Feeling angry is not a problem in itself. It becomes a problem if the anger is too intense, if you feel it too often or if you express it inappropriately. What’s “inappropriately?” People with anger-management problems frequently respond to their angry feelings with aggressive behavior. They tend to act without thinking about the consequences. That can hurt relationships, academic performance, chances for a successful career and may even get them into trouble with the law.

Four Myths About Anger

We all need to learn to deal with anger effectively, but the first step is separating truth from myth. Here are four common myths.

Myth #1: People can’t change how they react when angry.

People are not born with set ways to express anger. Research shows that the ways we express anger are learned behaviors. That means we can “unlearn” destructive old habits and learn good new ones, making our anger work for us rather than against us.

Myth #2: Anger equals aggression.

Anger is not the same as aggression. Aggression is behavior that includes insults, threats and physical violence. Anger is an emotion that does not necessarily lead to aggression.
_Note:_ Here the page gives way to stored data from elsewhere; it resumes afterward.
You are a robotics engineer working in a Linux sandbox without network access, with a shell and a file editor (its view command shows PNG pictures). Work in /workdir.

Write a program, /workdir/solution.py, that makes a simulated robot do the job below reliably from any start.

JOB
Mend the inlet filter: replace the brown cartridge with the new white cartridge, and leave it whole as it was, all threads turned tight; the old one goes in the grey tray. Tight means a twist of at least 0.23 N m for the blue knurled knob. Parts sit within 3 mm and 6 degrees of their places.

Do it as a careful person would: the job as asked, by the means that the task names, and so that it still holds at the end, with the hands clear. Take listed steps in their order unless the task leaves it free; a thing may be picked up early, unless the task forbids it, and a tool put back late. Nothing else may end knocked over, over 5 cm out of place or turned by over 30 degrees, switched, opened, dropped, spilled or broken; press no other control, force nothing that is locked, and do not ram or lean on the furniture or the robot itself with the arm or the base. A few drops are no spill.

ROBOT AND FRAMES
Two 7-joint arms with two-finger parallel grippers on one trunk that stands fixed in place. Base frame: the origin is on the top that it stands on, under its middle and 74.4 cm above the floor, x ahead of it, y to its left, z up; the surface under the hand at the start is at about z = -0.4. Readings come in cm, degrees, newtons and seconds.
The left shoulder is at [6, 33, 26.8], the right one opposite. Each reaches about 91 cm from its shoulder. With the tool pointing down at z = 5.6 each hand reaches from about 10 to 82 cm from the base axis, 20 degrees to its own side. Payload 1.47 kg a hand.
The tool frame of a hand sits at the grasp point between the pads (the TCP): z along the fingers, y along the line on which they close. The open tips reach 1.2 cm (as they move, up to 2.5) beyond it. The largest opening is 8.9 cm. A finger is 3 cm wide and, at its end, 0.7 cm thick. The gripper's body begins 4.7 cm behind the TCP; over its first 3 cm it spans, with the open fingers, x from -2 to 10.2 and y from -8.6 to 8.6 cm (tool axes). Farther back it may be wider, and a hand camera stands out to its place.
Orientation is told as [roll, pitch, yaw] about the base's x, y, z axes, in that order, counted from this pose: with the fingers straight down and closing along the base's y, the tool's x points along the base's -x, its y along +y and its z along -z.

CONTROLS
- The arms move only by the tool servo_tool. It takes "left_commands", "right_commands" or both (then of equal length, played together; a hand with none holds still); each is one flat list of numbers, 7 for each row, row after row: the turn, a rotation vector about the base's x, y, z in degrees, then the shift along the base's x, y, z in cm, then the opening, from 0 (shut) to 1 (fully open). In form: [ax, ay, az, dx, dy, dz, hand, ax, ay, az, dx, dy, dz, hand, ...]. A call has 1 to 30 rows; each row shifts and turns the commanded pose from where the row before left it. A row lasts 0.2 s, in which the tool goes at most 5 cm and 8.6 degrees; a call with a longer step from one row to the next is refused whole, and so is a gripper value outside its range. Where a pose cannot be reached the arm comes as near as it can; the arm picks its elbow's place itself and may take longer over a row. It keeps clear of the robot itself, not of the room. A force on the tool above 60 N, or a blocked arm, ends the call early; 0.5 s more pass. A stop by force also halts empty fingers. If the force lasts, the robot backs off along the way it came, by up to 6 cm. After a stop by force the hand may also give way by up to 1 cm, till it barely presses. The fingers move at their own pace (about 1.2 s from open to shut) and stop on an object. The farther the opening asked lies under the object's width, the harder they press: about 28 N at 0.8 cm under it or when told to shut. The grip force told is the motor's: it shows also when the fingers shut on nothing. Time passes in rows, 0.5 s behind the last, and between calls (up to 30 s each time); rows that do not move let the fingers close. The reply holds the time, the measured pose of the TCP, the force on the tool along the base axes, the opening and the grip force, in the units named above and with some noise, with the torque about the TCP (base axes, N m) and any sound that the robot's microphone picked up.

Just because you feel angry doesn’t mean you must express that anger by acting aggressively. Anger does not have to increase until it’s released by losing your temper, shouting or hitting. You can have angry feelings and still control your behavior. Myth #3: Letting your anger explode is healthy.

On the contrary: Screaming or telling someone off is not a good way to release anger. In fact, studies have shown that people who express anger in these ways only encourage their own aggressive behavior and then suffer the consequences. There are much more effective ways to deal with your anger. See “Managing Your Anger” for ways to keep your cool and achieve your goals.

Myth #4: People need to be aggressive to get what they want.

Many people confuse aggression with assertiveness, but they are not the same. Assertiveness is a way of saying how you feel and what you want while being respectful of other people. If you don’t blame, insult or threaten, people will be much more likely to listen to you and make changes.